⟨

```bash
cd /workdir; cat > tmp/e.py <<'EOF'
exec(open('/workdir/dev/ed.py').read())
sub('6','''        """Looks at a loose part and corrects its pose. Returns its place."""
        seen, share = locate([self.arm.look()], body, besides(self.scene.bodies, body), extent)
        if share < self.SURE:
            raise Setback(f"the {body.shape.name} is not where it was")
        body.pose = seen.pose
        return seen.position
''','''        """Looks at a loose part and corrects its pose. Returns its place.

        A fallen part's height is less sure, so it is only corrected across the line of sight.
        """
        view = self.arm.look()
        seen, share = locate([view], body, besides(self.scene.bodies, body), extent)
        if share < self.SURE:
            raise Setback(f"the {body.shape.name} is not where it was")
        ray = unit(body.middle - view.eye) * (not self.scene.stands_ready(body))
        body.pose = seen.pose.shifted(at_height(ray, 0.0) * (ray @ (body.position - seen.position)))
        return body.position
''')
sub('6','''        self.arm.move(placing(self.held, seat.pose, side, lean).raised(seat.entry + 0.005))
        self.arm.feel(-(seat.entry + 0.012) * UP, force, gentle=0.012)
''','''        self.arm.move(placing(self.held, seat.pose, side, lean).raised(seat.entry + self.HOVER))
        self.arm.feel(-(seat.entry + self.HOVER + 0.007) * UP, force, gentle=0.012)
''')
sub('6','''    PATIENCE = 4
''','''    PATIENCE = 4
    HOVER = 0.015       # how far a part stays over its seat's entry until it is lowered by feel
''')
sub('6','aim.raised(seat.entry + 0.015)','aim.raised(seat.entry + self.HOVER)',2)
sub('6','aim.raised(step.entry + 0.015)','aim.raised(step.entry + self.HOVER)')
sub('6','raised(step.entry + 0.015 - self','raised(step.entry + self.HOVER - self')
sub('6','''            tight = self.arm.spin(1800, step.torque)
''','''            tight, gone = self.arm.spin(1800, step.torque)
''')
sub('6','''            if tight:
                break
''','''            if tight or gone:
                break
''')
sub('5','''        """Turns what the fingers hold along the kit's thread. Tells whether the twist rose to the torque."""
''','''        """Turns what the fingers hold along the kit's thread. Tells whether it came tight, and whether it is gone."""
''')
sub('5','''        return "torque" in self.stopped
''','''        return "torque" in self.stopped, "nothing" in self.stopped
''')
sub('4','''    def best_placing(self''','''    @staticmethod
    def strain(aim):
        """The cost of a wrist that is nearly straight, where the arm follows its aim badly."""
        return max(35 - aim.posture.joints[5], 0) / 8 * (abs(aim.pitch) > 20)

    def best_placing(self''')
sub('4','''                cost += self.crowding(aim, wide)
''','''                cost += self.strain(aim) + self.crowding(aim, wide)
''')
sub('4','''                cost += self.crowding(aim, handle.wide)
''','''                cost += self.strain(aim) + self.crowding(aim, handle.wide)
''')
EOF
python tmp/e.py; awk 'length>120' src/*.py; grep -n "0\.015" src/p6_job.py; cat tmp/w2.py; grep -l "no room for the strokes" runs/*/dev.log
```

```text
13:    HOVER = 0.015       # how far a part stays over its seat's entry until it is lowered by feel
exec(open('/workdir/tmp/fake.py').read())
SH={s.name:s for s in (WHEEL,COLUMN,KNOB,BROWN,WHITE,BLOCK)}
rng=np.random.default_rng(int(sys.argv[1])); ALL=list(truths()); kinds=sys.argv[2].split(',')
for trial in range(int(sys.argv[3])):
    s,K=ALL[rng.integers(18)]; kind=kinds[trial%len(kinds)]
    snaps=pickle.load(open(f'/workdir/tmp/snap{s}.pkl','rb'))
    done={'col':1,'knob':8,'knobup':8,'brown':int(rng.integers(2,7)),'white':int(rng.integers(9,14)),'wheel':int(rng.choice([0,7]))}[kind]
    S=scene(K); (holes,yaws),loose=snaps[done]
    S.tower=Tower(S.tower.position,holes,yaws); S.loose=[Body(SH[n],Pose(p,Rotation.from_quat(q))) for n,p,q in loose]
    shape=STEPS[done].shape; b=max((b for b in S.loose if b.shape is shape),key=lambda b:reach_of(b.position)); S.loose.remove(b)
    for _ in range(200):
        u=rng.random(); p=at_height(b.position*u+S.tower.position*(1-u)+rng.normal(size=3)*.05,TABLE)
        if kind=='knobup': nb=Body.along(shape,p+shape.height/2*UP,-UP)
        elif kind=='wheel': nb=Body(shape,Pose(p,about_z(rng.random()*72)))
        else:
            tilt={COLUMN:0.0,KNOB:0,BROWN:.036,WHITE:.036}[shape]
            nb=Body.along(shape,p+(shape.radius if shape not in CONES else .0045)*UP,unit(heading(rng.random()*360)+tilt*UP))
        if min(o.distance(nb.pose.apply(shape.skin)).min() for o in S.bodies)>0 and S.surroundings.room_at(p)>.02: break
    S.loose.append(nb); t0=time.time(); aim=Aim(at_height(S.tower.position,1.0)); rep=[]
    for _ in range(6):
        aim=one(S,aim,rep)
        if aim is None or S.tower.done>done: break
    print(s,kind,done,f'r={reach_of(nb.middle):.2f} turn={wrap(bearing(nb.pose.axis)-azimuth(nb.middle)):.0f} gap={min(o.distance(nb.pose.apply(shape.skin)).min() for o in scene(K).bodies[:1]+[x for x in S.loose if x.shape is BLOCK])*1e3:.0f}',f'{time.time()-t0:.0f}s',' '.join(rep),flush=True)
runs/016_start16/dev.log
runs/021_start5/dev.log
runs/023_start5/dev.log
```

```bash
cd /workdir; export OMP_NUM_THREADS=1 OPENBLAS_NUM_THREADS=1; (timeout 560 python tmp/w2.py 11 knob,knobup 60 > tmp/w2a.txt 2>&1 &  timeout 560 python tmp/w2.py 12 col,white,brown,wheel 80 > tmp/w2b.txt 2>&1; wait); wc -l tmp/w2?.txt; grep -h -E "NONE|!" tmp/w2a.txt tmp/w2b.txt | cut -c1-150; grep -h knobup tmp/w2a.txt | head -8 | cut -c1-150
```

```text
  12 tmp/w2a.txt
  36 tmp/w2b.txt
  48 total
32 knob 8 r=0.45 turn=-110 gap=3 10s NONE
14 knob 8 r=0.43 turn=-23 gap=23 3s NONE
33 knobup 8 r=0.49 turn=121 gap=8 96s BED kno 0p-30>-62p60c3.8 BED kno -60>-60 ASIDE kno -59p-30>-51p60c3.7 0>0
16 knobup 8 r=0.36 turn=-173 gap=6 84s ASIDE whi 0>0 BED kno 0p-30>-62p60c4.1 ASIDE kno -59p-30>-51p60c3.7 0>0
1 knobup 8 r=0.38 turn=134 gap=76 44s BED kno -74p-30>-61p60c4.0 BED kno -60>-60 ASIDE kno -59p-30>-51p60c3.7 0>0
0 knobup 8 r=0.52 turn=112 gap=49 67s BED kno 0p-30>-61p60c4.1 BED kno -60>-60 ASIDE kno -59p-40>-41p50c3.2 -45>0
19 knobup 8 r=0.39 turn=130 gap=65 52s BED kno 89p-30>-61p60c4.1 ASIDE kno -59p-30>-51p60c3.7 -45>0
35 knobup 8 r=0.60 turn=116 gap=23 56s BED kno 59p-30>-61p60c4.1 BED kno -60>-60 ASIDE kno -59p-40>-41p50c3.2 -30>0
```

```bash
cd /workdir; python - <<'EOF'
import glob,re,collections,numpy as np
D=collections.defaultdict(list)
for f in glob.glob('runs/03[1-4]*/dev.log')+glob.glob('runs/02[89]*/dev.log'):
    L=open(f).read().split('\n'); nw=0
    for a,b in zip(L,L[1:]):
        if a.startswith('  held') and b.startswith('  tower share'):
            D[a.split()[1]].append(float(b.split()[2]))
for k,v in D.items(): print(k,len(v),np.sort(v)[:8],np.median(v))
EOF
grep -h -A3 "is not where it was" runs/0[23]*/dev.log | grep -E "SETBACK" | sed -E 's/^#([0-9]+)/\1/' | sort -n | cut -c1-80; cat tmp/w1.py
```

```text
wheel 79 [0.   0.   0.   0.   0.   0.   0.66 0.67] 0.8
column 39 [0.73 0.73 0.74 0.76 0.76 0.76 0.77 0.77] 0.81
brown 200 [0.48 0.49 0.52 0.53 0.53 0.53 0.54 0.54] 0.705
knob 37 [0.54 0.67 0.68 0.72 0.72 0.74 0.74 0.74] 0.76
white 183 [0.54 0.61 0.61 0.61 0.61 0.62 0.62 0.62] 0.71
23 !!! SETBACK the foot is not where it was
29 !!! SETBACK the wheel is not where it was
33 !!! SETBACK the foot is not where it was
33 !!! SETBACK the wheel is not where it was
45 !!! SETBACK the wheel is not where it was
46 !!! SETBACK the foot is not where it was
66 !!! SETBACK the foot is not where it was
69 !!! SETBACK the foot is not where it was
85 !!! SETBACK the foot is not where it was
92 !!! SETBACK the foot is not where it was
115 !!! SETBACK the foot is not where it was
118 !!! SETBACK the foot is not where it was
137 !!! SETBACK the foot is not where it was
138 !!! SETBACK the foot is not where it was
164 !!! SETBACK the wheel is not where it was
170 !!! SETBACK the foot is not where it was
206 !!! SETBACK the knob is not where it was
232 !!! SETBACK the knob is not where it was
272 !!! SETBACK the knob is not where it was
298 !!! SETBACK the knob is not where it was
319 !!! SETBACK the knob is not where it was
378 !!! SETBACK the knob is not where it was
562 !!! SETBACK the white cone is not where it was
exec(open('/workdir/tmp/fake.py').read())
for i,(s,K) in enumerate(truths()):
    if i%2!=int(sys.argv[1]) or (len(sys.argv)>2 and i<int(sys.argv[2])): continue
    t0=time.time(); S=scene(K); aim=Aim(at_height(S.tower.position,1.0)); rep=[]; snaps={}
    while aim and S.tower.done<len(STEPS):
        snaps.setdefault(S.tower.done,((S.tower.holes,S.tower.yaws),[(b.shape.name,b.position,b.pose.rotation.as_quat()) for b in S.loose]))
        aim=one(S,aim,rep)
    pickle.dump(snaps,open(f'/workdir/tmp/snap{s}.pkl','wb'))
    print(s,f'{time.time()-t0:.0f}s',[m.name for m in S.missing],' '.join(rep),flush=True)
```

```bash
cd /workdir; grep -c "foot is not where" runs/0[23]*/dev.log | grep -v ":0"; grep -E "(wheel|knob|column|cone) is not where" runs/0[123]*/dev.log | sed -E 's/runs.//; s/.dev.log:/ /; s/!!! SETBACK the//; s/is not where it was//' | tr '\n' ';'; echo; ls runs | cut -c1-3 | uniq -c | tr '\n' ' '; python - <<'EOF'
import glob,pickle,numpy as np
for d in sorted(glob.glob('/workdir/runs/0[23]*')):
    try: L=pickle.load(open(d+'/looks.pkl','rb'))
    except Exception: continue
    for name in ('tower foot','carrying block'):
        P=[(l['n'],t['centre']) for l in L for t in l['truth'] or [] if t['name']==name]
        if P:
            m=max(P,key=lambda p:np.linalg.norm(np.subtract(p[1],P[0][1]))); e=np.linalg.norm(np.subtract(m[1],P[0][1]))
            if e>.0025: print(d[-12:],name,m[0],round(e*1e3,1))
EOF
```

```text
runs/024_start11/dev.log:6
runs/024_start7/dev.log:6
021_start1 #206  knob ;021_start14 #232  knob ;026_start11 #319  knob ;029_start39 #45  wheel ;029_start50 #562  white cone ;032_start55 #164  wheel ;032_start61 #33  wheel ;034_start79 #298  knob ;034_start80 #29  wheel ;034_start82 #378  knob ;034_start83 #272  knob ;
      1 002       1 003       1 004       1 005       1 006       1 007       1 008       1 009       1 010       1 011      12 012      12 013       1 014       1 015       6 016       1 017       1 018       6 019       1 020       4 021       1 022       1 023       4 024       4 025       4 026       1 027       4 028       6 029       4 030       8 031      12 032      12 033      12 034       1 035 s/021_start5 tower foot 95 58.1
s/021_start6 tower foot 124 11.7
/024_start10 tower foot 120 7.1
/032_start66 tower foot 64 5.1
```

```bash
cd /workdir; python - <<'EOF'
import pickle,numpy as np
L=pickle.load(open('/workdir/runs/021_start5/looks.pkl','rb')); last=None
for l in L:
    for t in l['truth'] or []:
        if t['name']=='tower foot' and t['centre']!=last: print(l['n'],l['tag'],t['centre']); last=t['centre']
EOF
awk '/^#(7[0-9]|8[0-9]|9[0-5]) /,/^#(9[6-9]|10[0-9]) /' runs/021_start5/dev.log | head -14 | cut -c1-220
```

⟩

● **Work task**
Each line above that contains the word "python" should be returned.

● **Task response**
python tmp/e.py; awk 'length>120' src/*.py; grep -n "0\.015" src/p6_job.py; cat tmp/w2.py; grep -l "no room for the strokes" runs/*/dev.log
cd /workdir; export OMP_NUM_THREADS=1 OPENBLAS_NUM_THREADS=1; (timeout 560 python tmp/w2.py 11 knob,knobup 60 > tmp/w2a.txt 2>&1 &  timeout 560 python tmp/w2.py 12 col,white,brown,wheel 80 > tmp/w2b.txt 2>&1; wait); wc -l tmp/w2?.txt; grep -h -E "NONE|!" tmp/w2a.txt tmp/w2b.txt | cut -c1-150; grep -h knobup tmp/w2a.txt | head -8 | cut -c1-150
cd /workdir; python - <<'EOF'
cd /workdir; grep -c "foot is not where" runs/0[23]*/dev.log | grep -v ":0"; grep -E "(wheel|knob|column|cone) is not where" runs/0[123]*/dev.log | sed -E 's/runs.//; s/.dev.log:/ /; s/!!! SETBACK the//; s/is not where it was//' | tr '\n' ';'; echo; ls runs | cut -c1-3 | uniq -c | tr '\n' ' '; python - <<'EOF'
cd /workdir; python - <<'EOF'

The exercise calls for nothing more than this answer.